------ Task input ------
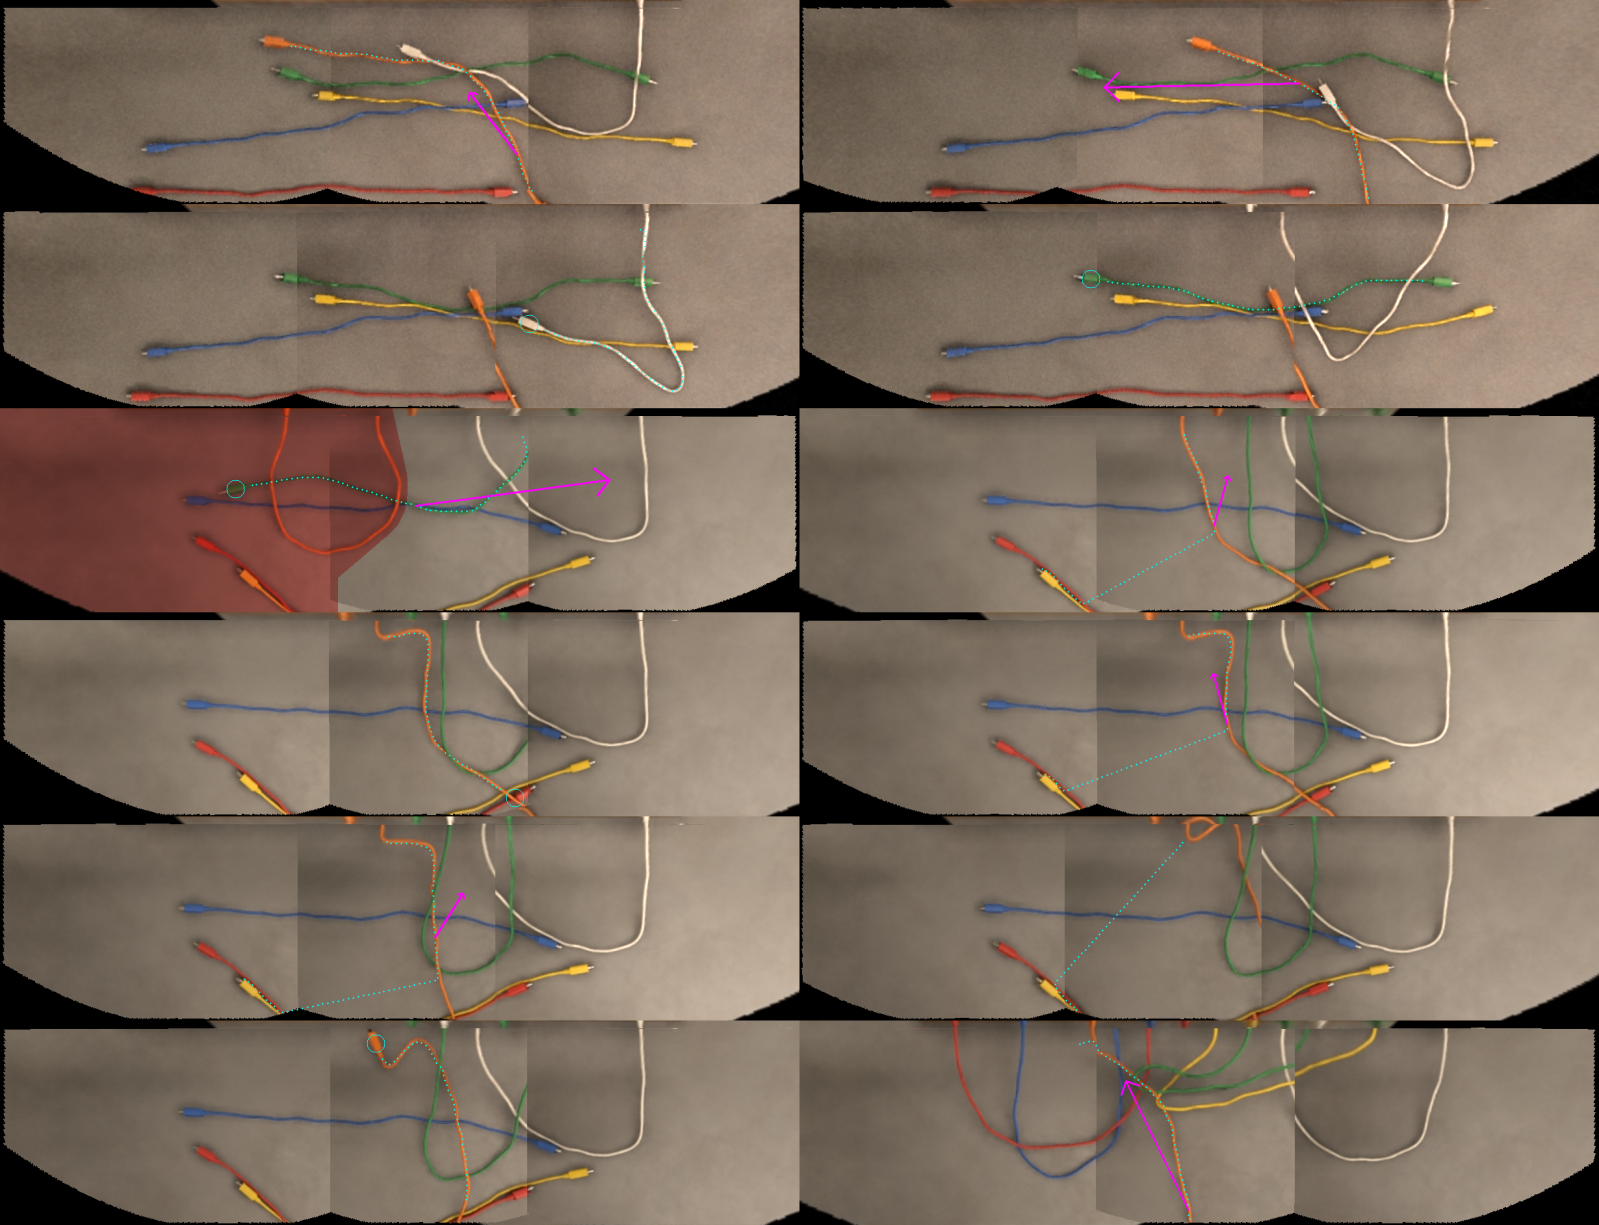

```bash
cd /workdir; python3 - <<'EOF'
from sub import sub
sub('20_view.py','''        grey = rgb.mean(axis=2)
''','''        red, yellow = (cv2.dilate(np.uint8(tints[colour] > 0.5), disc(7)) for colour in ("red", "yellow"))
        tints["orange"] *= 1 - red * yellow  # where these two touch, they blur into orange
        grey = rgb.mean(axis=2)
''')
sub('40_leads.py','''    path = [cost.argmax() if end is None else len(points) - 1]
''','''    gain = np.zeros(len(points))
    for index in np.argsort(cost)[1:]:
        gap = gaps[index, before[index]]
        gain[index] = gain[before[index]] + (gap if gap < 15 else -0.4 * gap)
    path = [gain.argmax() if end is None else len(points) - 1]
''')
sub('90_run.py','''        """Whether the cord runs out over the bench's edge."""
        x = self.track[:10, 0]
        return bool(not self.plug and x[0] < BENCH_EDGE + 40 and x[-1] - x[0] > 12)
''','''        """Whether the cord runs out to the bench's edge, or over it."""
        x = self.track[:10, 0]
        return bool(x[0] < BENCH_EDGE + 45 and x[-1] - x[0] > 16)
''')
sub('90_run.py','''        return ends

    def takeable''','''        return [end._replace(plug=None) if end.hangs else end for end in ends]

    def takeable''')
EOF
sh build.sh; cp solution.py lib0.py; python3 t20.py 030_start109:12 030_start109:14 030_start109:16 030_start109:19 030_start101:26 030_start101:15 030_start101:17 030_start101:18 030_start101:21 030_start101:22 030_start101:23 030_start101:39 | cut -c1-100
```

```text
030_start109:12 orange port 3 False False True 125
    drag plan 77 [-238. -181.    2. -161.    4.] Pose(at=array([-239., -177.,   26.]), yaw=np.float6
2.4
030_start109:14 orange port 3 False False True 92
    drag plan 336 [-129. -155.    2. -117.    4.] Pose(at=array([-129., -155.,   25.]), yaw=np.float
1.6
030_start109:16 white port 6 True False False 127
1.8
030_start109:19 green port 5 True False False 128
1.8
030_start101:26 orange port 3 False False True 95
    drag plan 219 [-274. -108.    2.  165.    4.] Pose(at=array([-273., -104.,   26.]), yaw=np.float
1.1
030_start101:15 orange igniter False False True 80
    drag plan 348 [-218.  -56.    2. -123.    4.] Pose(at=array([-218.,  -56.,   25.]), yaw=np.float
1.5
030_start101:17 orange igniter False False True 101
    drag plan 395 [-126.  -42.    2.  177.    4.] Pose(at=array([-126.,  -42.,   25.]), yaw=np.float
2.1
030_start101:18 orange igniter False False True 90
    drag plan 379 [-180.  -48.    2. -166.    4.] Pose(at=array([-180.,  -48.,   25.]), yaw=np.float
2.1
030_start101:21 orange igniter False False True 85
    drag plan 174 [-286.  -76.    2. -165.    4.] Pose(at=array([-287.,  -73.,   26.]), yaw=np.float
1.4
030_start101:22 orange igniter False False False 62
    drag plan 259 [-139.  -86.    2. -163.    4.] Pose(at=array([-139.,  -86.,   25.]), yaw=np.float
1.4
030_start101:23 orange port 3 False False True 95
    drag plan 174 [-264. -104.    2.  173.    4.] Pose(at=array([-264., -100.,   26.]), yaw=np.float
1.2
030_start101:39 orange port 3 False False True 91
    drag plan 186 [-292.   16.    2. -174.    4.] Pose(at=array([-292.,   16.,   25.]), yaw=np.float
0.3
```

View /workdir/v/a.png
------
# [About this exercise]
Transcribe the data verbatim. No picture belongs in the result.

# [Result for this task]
```bash
cd /workdir; python3 - <<'EOF'
from sub import sub
sub('20_view.py','''        grey = rgb.mean(axis=2)
''','''        red, yellow = (cv2.dilate(np.uint8(tints[colour] > 0.5), disc(7)) for colour in ("red", "yellow"))
        tints["orange"] *= 1 - red * yellow  # where these two touch, they blur into orange
        grey = rgb.mean(axis=2)
''')
sub('40_leads.py','''    path = [cost.argmax() if end is None else len(points) - 1]
''','''    gain = np.zeros(len(points))
    for index in np.argsort(cost)[1:]:
        gap = gaps[index, before[index]]
        gain[index] = gain[before[index]] + (gap if gap < 15 else -0.4 * gap)
    path = [gain.argmax() if end is None else len(points) - 1]
''')
sub('90_run.py','''        """Whether the cord runs out over the bench's edge."""
        x = self.track[:10, 0]
        return bool(not self.plug and x[0] < BENCH_EDGE + 40 and x[-1] - x[0] > 12)
''','''        """Whether the cord runs out to the bench's edge, or over it."""
        x = self.track[:10, 0]
        return bool(x[0] < BENCH_EDGE + 45 and x[-1] - x[0] > 16)
''')
sub('90_run.py','''        return ends

    def takeable''','''        return [end._replace(plug=None) if end.hangs else end for end in ends]

    def takeable''')
EOF
sh build.sh; cp solution.py lib0.py; python3 t20.py 030_start109:12 030_start109:14 030_start109:16 030_start109:19 030_start101:26 030_start101:15 030_start101:17 030_start101:18 030_start101:21 030_start101:22 030_start101:23 030_start101:39 | cut -c1-100
```

```text
030_start109:12 orange port 3 False False True 125
    drag plan 77 [-238. -181.    2. -161.    4.] Pose(at=array([-239., -177.,   26.]), yaw=np.float6
2.4
030_start109:14 orange port 3 False False True 92
    drag plan 336 [-129. -155.    2. -117.    4.] Pose(at=array([-129., -155.,   25.]), yaw=np.float
1.6
030_start109:16 white port 6 True False False 127
1.8
030_start109:19 green port 5 True False False 128
1.8
030_start101:26 orange port 3 False False True 95
    drag plan 219 [-274. -108.    2.  165.    4.] Pose(at=array([-273., -104.,   26.]), yaw=np.float
1.1
030_start101:15 orange igniter False False True 80
    drag plan 348 [-218.  -56.    2. -123.    4.] Pose(at=array([-218.,  -56.,   25.]), yaw=np.float
1.5
030_start101:17 orange igniter False False True 101
    drag plan 395 [-126.  -42.    2.  177.    4.] Pose(at=array([-126.,  -42.,   25.]), yaw=np.float
2.1
030_start101:18 orange igniter False False True 90
    drag plan 379 [-180.  -48.    2. -166.    4.] Pose(at=array([-180.,  -48.,   25.]), yaw=np.float
2.1
030_start101:21 orange igniter False False True 85
    drag plan 174 [-286.  -76.    2. -165.    4.] Pose(at=array([-287.,  -73.,   26.]), yaw=np.float
1.4
030_start101:22 orange igniter False False False 62
    drag plan 259 [-139.  -86.    2. -163.    4.] Pose(at=array([-139.,  -86.,   25.]), yaw=np.float
1.4
030_start101:23 orange port 3 False False True 95
    drag plan 174 [-264. -104.    2.  173.    4.] Pose(at=array([-264., -100.,   26.]), yaw=np.float
1.2
030_start101:39 orange port 3 False False True 91
    drag plan 186 [-292.   16.    2. -174.    4.] Pose(at=array([-292.,   16.,   25.]), yaw=np.float
0.3
```

View /workdir/v/a.png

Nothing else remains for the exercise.